The claim of a direct connection between Tiahuanaco and Atlantis is hard to accept on a number of grounds; for example, the idea of an army travelling from the west coast of South America to attack Greece in the east of the Mediterranean is not tenable. That there was an advanced culture in the Andes is undeniable but to link it to Plato’s story is stretching credibility to extremes. Lake Titicaca and Tiahuanaco have plenty of mysteries still to be explained. In 1980 the Bolivian scholar, Hugo Boero Rojo, aided by one of the local natives, Elias Mamani, located underwater ruins off the coast of Puerta Acosta[576]. His discoveries included megalithic temples, flights of stairs and stone roads.
More recently, Dave Truman has written about an alignment known as ‘The Way of Viracocha’ that runs from Cajamarca in the north, through Cuzco and Tiwanaku and finishing at Pukara Grande(p), oriented exactly 45° west of true north. Truman has built on the work of Maria Sholten d’Ebneth (1926-2007), who wrote of the La Ruta de Wiracocha[1236] in the 1970s(q). Others have expanded on her work, but usually in Spanish. Truman has speculated on whether “Viracocha, the great teacher and restorer of civilisation in the Andes, in some way embodied the scientific knowledge of a sophisticated, but long-forgotten high culture?” Truman
also discusses the ‘chakana’ or Andean stepped cross (see right) and its possible meaning.
It was reported in October 2013(g) (that a team of Belgian and Bolivian archaeologists had found an assortment of ceramics, gems and gold objects at an apparent ceremonial site beneath the waters of Lake Titicaca, which was sacred to the Incas and Tiwanakus. It was not until 2019 that images of some of the artefacts recovered from the lake were widely published(x).
We cannot leave the matter of mysterious Tiahuanaco without referring to the fact that some miles further south is Lake Poopó beside which Jim Allen is convinced that the city of Atlantis was located. Allen claims that the large plain to the west of the lake is the plain mentioned by Plato as being adjacent to the city of Atlantis. In a recent documentary “Atlantis in the Andes” broadcast by ‘Discovery Civilization’, Allen identified Tiahuanaco as one of the ten kingdoms of Atlantis.

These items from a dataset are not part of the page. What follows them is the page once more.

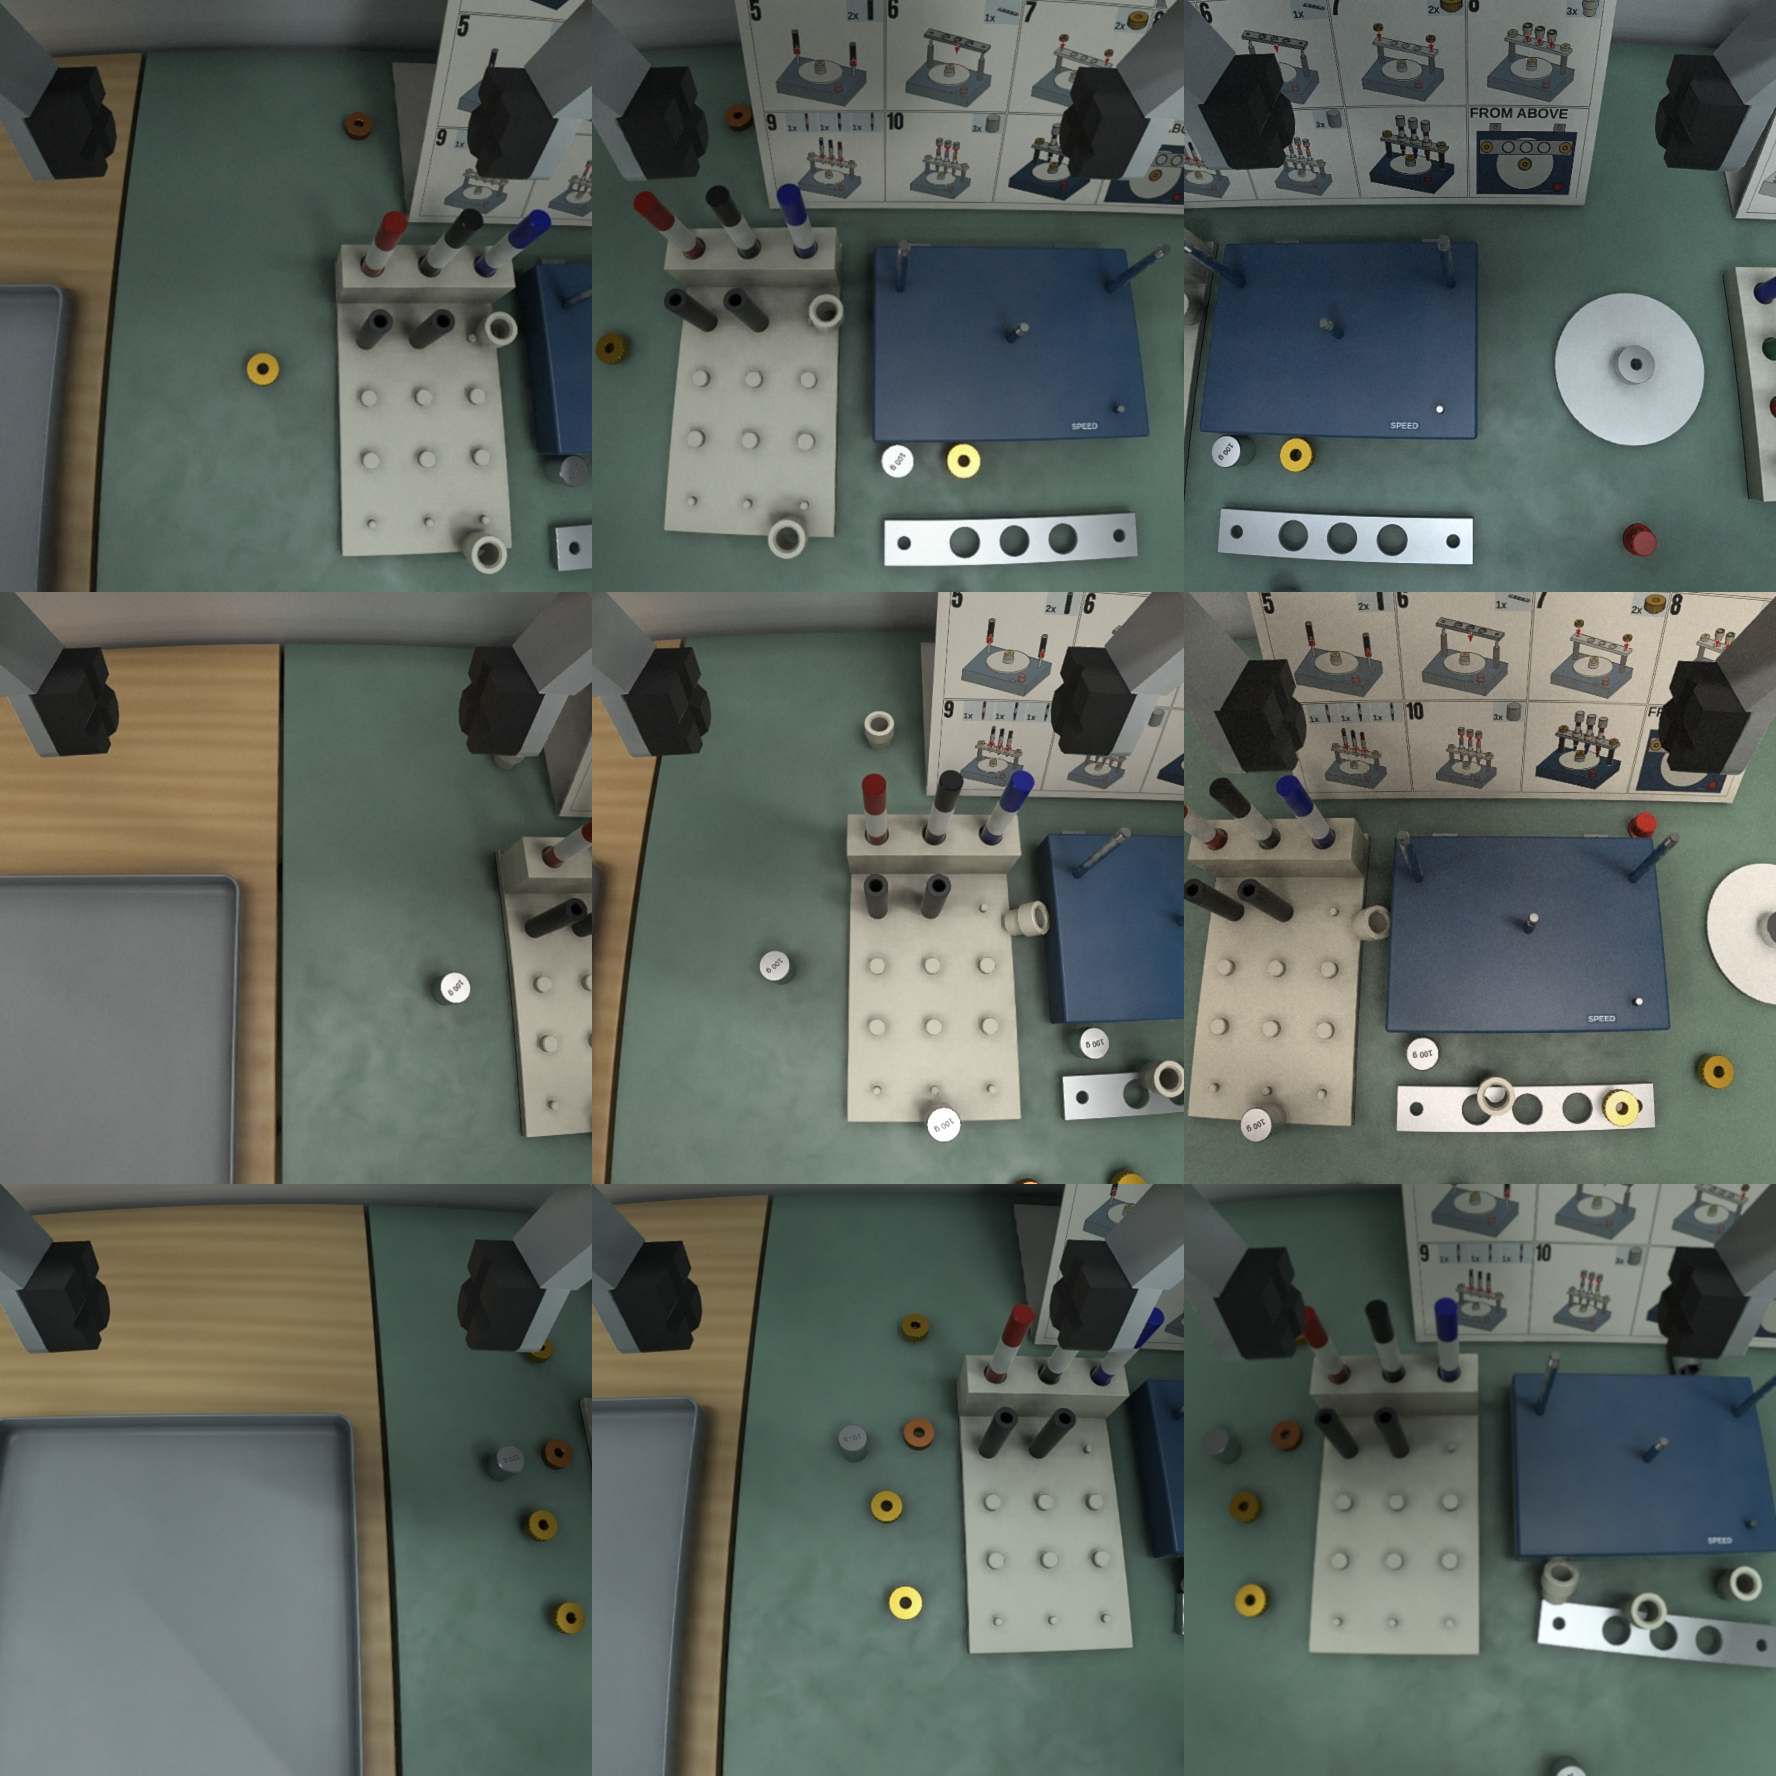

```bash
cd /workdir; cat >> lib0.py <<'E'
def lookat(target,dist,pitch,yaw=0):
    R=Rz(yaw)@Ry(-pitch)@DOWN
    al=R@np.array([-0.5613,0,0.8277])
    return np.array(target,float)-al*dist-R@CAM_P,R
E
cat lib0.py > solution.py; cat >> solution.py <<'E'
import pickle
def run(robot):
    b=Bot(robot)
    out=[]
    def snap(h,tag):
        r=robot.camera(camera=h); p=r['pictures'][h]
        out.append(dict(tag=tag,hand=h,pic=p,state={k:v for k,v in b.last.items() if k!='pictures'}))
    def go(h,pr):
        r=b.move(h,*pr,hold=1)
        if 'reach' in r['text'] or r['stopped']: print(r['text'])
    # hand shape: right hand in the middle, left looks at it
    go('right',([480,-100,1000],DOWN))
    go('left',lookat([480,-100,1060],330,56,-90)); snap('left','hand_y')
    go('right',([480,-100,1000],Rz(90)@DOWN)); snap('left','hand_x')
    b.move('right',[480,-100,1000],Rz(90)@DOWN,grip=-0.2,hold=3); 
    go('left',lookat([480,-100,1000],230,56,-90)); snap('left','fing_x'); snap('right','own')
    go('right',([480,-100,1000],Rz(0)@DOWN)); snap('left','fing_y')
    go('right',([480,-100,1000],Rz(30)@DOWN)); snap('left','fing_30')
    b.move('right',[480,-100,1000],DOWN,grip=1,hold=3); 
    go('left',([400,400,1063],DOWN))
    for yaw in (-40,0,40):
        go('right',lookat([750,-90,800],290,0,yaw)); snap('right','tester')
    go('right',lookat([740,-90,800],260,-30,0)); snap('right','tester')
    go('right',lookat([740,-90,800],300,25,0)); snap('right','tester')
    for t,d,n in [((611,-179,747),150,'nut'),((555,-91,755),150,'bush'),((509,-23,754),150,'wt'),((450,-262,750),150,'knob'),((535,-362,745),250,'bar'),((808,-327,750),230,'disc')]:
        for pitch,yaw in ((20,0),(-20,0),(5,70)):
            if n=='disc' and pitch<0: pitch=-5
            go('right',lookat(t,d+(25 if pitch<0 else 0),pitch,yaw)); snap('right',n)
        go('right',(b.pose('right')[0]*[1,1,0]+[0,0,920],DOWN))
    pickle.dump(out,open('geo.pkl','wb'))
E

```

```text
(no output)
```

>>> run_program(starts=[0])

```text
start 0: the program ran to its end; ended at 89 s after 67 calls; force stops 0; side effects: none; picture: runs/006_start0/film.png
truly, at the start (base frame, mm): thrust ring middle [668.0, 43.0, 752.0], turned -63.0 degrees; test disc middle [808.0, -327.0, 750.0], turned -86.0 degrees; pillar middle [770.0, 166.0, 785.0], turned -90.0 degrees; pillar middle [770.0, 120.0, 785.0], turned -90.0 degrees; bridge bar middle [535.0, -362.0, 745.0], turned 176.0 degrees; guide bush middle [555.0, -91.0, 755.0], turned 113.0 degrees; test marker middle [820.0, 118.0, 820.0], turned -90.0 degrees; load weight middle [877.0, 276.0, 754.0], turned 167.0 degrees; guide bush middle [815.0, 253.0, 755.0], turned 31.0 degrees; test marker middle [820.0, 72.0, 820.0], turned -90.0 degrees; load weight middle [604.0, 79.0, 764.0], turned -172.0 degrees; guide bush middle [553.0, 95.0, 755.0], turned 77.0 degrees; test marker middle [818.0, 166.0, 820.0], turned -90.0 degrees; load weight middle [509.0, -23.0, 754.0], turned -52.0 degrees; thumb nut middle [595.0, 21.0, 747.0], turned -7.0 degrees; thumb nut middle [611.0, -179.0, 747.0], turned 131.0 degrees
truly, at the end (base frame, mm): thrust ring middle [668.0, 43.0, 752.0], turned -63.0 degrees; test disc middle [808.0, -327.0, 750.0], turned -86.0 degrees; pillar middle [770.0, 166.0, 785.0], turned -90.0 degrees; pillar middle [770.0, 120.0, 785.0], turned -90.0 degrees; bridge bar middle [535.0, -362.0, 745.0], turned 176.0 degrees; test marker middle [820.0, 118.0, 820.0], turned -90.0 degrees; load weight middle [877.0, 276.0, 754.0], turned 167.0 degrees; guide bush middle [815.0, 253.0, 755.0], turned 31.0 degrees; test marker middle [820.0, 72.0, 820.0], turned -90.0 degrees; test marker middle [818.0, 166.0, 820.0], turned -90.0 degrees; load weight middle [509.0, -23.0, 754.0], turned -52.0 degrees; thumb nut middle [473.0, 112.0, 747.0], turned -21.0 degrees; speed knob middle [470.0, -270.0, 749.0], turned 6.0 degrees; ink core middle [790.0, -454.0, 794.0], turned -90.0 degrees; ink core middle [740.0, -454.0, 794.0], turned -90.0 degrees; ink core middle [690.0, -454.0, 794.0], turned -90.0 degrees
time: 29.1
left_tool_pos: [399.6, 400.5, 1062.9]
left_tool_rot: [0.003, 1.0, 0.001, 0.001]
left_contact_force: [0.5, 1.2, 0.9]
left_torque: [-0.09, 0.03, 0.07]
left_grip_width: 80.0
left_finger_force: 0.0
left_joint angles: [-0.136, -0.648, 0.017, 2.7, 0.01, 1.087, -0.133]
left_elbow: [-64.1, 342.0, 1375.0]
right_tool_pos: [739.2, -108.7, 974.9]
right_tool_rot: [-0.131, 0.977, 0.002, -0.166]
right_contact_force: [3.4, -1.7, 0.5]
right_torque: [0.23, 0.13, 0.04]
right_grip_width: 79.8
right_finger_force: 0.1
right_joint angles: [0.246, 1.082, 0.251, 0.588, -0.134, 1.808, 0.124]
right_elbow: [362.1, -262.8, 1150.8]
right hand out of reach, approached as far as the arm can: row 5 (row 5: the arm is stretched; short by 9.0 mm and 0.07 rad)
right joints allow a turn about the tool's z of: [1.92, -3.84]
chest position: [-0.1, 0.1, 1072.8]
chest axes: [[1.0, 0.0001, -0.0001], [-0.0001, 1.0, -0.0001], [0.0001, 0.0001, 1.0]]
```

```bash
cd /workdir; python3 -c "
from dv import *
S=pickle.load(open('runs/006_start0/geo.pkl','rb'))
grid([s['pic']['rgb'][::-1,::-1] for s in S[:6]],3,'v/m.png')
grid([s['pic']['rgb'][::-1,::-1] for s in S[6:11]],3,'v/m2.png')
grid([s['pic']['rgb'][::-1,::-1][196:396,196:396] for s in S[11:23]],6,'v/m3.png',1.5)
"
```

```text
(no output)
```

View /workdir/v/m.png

However, I cannot help noticing that while Tiwanaku, claimed to be 17,000 years old, provides us with an astonishing wealth of structures and finely dressed stone, Allen’s chosen Atlantis site, Pampa Aullagas, offers little more than rubble!
Another supporter of an Andean Atlantis is Sean Bambrough, who has been developing a theory since 1999 that identifies Tiwanaku as the city of Atlantis(h). He has now published his magnum opus on the academia.edu website(ae).
In February 2015, Marcelo Ozorio also suggested a link with Plato’s Atlantis and most interesting is the huge number of images included on his site(i). There is also a large collection of related images on a YouTube clip(m).
In 2022, Marco Vigato‘s book, Empires of Atlantis [1830] was published, which included Tiwanaku as part of the evidence for his hyperdiffusionist Atlantis(ab).
In 2008, David E. Flynn brought to public attention an astonishing series of satellite photos(a) that show a vast network of the remains apparently of man-made structures that extend for many miles around Lake Titicaca. These ‘geoglyphs’ encompass Tiahuanaco.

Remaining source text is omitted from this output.